Is a Short-term Health Insurance Plan Obamacare Compliant?

Short-term health insurance plans are a really good alternative to the Obamacare plans available at We’ll show you three reasons why below.
Before we do that, though, let’s answer the question. Are short-term health insurance plans Obamacare-compliant?
No. That is, because the plans are not “annually renewable” health insurance plans, they don’t have to meet all of the standards of the Affordable Care Act.

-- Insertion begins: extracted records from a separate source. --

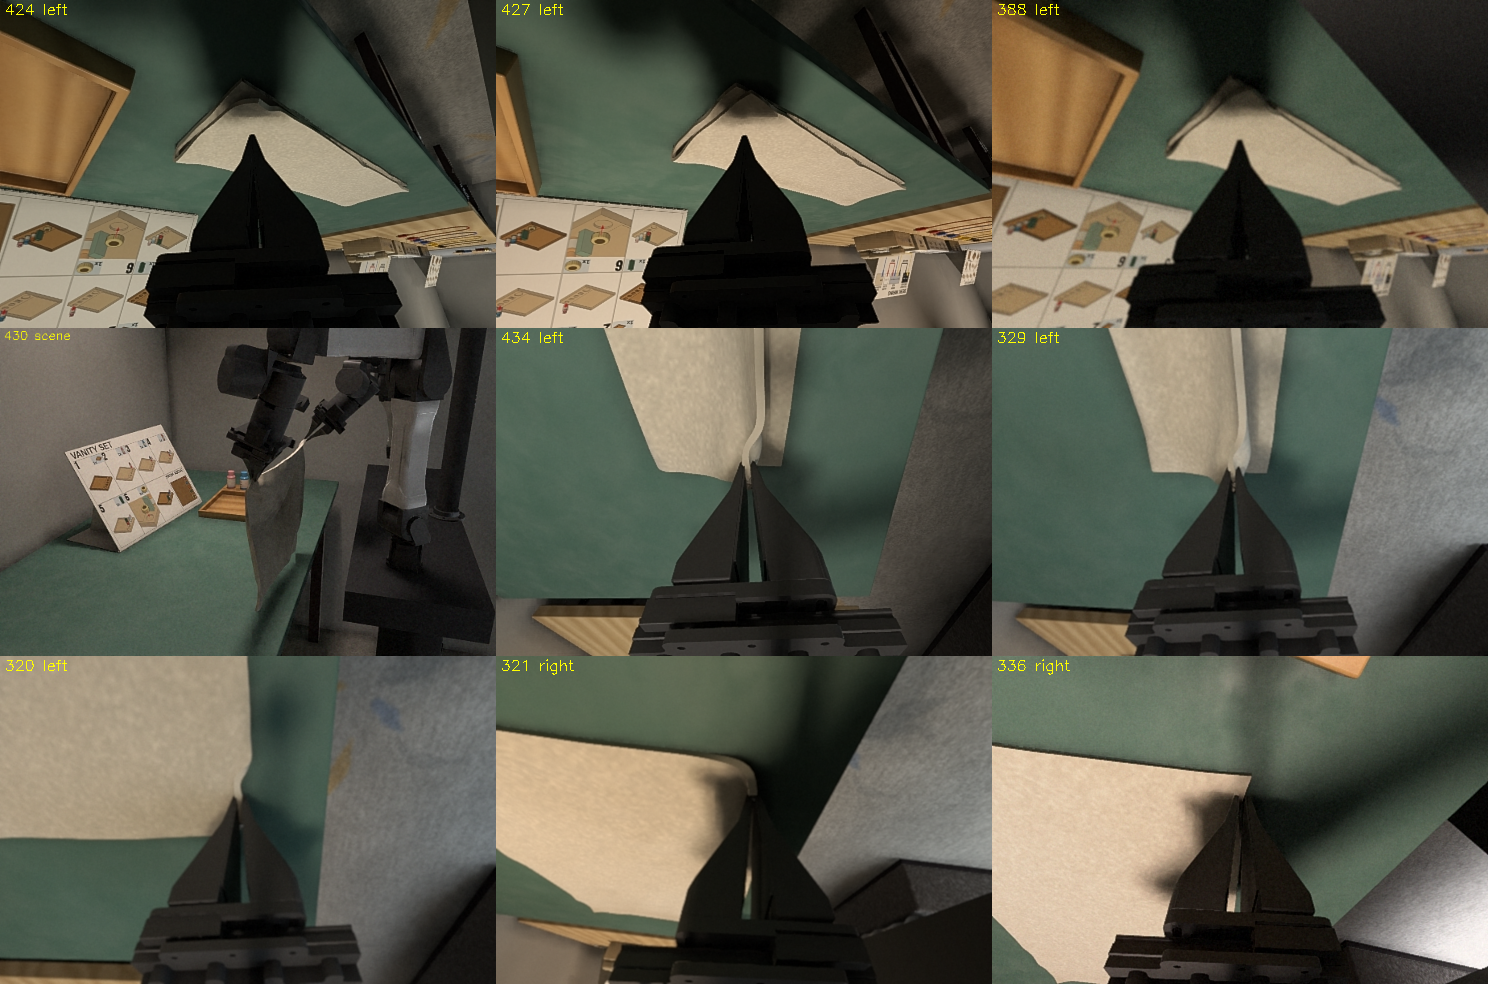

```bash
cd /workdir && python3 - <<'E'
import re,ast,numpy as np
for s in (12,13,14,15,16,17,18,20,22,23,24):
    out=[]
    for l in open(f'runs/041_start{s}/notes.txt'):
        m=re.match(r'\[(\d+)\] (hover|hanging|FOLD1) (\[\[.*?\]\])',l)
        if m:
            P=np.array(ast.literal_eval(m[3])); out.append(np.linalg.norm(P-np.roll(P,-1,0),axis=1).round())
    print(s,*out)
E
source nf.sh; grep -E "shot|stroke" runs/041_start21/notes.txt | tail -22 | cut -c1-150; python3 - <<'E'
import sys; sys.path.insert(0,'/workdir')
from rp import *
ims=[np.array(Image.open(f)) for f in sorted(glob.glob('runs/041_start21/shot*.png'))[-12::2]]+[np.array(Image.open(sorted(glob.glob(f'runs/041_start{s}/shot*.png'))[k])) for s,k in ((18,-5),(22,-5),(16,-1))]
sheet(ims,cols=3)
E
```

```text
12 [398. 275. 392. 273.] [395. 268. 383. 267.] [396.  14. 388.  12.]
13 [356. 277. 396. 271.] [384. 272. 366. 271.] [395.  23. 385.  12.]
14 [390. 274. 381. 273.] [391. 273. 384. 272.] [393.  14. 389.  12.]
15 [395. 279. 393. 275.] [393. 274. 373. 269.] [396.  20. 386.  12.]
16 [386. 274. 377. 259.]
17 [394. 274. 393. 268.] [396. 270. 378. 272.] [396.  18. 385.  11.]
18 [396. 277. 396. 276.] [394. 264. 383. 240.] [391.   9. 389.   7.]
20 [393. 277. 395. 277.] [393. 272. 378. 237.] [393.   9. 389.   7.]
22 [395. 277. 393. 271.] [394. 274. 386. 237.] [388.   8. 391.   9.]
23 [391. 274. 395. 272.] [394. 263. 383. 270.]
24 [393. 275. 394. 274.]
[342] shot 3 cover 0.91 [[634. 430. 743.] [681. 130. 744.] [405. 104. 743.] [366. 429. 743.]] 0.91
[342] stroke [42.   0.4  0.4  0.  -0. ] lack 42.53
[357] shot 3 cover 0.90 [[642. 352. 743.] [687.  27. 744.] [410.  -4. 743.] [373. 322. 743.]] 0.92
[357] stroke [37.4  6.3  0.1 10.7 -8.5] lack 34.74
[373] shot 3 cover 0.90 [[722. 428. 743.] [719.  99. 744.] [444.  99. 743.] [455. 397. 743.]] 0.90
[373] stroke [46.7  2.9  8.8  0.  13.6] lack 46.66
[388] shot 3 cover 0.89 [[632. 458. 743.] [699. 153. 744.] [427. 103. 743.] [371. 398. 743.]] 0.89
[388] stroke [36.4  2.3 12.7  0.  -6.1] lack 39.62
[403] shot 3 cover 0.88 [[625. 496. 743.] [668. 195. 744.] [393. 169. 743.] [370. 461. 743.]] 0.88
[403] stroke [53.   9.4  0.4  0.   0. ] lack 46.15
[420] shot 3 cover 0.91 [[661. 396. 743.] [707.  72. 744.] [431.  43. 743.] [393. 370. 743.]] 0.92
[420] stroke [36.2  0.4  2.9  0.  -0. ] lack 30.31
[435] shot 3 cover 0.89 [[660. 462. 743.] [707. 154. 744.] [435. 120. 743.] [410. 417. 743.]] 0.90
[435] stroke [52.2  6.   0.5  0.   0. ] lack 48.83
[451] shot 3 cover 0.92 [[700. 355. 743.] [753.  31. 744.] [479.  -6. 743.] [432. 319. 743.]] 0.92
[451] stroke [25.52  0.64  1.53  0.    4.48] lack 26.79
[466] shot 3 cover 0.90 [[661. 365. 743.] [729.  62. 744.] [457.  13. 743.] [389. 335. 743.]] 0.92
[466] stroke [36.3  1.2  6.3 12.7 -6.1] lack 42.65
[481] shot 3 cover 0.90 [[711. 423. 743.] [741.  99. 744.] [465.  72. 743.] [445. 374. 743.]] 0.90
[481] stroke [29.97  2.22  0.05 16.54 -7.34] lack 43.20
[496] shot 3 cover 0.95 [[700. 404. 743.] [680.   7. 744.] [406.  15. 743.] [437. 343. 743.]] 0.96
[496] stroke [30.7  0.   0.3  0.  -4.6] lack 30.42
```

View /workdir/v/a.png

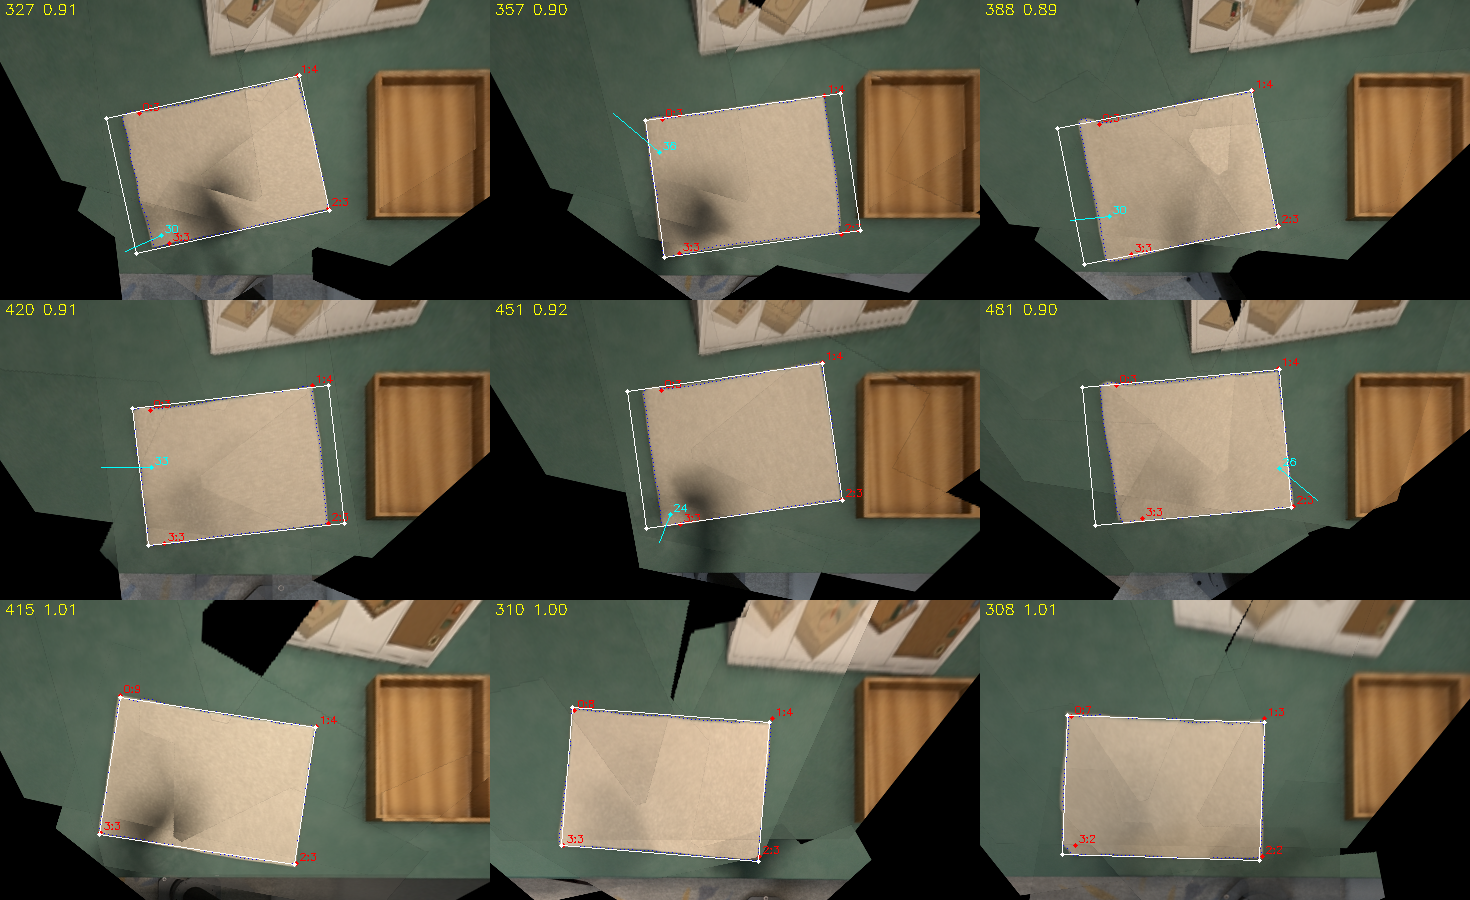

For many people, that’s a good thing (as we’ll see below). But it does mean that having only a short-term health insurance plan will make you non-compliant with the “individual mandate” in the law, so you could be liable for the penalty. (That penalty, though, is a lot less than the price of a compliant plan).
Here are three reasons you should consider a short-term health insurance plan anyway:
1. Short-term plans are much cheaper. Because these plans are, by definition, not in place permanently, the risk to the insurance company is lower, so the price is lower.
One consequence of the new mandates and requirements of the Affordable Care Act is that the price of individual health insurance plans has gone significantly higher. If you don’t qualify for an income-based subsidy from the government (or not enough of one to matter), that is obviously a strain on the budget. Short-term plans are a lower-cost alternative.
2. Short-term plans provide a solid safety net. Let’s be upfront here: Short-term health insurance plans are not fancy, but that’s OK. The main point of health insurance is to protect you from the big-time, catastrophic expenses that come when something big happens to your health.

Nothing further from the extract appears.